Post by atheistdebater96 »

When a child is raised in a Catholic family, goes to church every Sunday, reads the Bible, attends Sunday school, all of this from the moment he was born, it seems very reasonable and logical to him. However, if a child is raised without religion at all, no church, no parental influence when it comes to the subject, then does it make as much sense? If you took both of these kids, sat them down and asked them about God and what they believe, what do you think the answers would be? Is this good, bad, what? Personally, I think it's bad. Kids grow up with this in their ears and that's what they believe to be true. The truth is that it can't be proven either way. I think it's all a load of crap, but have no hope of proving it until I'm dead and don't go anywhere. It can't be proven, nor disproven, so should children be exposed to it at a young age from a biased person, or should they be left out of it until they are old enough to decide for themselves?

User avatar
East of Eden
Under Suspension
Posts: 7032
Joined: Sat Mar 28, 2009 11:25 pm
Location: Albuquerque, NM

Post #41

Post by East of Eden »

AkiThePirate wrote: The child may well have thought something along the lines of "This is amazing" and later attributed that to "God" later on in life after becoming religious.
No, he clearly said the God concept came into his head at that time, at which point he had had no religious instruction.
"We are fooling ourselves if we imagine that we can ever make the authentic Gospel popular......it is too simple in an age of rationalism; too narrow in an age of pluralism; too humiliating in an age of self-confidence; too demanding in an age of permissiveness; and too unpatriotic in an age of blind nationalism." Rev. John R.W. Stott, CBE

User avatar
LiamOS
Site Supporter
Posts: 3645
Joined: Sat Mar 20, 2010 4:52 pm
Location: Ireland

Post #42

Post by LiamOS »

What we 'know' happened and what happened are often very different things.

User avatar
Abraxas
Guru
Posts: 1041
Joined: Tue Dec 08, 2009 4:20 pm

Post #43

Post by Abraxas »

East of Eden wrote:
AkiThePirate wrote: The child may well have thought something along the lines of "This is amazing" and later attributed that to "God" later on in life after becoming religious.
No, he clearly said the God concept came into his head at that time, at which point he had had no religious instruction.
That's what he says. That may even be what he remembers. Whether it actually happened is another question entirely. Memories of small children are not the most reliable source of information.

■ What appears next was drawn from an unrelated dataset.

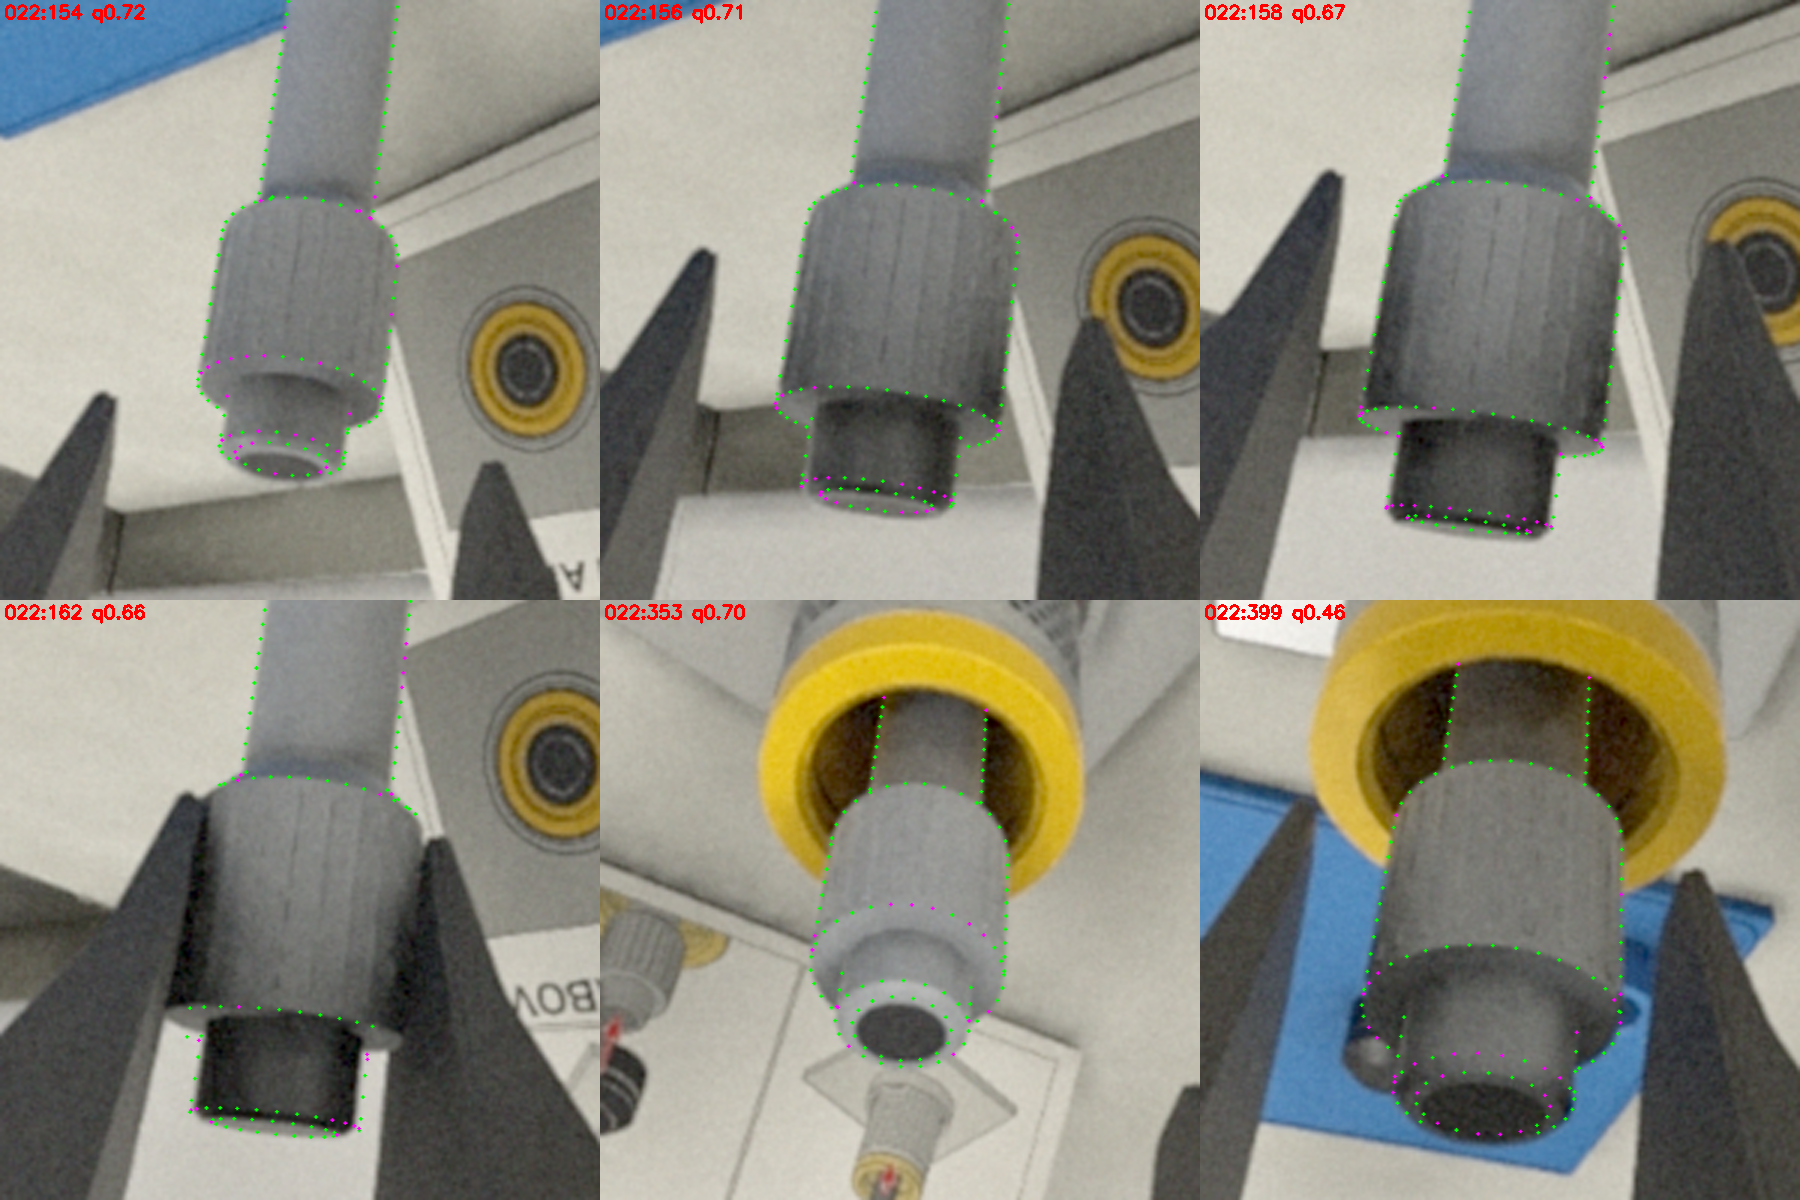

When I think back on one of my earliest memories, running through the living room in their home, I can see it very clearly. I see the furniture, assorted items, decorations, and so forth populating a room. Problem is, I know the memory is wrong, it has been polluted by later life experience. I see the furniture, yes, but I know the furniture I see when I think back was purchased later in my life. The layout of the room is wrong too, the sofa being on the wrong wall. Items I know should have been in the room during that time period are not, etc. Because of repeated exposure to different associations, different expectations of what that room should look like, and the general decay of time, I know that memory now is no longer whole, no longer valid. The details are off.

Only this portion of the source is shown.